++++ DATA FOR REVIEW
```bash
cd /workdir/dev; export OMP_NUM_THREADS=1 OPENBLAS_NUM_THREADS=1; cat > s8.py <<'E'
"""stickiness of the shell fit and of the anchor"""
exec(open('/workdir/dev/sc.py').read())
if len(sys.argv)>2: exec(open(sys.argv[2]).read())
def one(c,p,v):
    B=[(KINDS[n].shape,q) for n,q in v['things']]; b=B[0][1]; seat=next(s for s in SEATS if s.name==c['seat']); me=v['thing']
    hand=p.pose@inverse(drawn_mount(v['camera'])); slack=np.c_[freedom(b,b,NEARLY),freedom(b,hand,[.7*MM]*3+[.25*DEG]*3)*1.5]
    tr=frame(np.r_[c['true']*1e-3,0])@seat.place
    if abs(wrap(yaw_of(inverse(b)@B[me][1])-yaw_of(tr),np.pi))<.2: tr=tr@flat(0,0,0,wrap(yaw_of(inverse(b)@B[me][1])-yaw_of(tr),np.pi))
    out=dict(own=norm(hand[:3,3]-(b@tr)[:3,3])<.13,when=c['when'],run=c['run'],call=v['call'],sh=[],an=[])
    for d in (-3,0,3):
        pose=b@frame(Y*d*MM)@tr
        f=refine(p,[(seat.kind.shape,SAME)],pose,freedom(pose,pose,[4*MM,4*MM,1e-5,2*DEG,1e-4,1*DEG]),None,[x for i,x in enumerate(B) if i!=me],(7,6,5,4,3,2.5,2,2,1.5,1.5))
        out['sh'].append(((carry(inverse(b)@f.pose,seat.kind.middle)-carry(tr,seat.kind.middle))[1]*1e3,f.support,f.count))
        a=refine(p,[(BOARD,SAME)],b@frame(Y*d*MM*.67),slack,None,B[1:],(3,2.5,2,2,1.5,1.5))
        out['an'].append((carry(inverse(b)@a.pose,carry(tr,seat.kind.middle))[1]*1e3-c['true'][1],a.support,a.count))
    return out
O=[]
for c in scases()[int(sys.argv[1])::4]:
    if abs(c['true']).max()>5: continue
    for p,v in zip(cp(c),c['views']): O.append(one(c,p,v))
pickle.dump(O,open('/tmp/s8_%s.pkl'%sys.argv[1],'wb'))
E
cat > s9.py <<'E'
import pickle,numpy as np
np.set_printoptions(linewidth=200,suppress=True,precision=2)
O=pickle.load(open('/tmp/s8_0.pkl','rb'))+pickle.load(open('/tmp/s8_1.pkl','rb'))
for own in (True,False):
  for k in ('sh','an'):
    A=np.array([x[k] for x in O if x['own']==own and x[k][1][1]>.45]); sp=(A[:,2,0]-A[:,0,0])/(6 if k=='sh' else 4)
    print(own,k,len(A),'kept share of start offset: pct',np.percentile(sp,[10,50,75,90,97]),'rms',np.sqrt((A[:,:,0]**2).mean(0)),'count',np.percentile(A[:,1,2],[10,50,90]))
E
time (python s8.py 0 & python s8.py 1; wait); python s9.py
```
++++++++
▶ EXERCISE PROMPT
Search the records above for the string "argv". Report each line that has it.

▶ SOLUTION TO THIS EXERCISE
if len(sys.argv)>2: exec(open(sys.argv[2]).read())
for c in scases()[int(sys.argv[1])::4]:
pickle.dump(O,open('/tmp/s8_%s.pkl'%sys.argv[1],'wb'))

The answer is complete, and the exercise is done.